After three days of relaxing, clean air, and breezy days; it was a tad disconcerting to be in this huge metropolis. Luckily we had our trusty "Let's Go" guide book (the only problem is it's 5 years old so the information, especially prices, is a little off) and were able to get a cab to a hotel that we had previously picked out. This way we avoided many of the touts (people that get paid on commission to lure you to a particular hotel or store).

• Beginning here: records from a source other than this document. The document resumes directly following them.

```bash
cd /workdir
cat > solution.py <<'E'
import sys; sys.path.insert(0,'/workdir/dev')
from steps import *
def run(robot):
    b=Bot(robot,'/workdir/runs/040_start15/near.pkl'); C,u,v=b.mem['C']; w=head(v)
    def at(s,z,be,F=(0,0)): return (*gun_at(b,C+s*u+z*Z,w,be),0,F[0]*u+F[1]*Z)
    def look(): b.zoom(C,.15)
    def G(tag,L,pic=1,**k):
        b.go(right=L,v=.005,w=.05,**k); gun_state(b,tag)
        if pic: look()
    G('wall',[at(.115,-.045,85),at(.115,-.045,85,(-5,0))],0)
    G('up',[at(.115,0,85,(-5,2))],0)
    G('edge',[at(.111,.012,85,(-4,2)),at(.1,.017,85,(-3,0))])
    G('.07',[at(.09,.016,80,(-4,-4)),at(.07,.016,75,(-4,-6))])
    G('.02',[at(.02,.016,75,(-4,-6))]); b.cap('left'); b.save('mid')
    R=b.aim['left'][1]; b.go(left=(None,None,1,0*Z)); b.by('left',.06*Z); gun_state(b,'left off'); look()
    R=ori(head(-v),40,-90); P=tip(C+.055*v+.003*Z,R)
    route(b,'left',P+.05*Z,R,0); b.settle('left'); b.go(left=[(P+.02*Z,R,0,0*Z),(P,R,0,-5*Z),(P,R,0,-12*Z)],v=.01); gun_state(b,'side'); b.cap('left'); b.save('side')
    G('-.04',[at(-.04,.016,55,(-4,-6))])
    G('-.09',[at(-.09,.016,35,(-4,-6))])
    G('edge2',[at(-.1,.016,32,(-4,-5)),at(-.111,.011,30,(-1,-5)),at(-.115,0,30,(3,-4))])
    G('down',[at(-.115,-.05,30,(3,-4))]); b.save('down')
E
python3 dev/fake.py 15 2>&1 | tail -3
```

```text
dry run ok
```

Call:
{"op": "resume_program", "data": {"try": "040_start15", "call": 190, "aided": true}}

We crashed at the Sun Hotel, which is appears to cater more to live-in Arabs than to tourists, but the place is clean, the staff are nice, and there's even a handy dandy travel agent built in. We got hit up within an hour of entering and after much debating, haggling, and quadruple checking we agreed on an itinerary for our time in Egypt. It seems ironic that in the one country where we buy a guide book with the intention of doing everything on our own, four days in and we've got the trip planned through someone else. The nicer thing though is that we made it so we have a day or two in every city that is just for us, so that we can check out the museums and markets that the tour doesn't cover.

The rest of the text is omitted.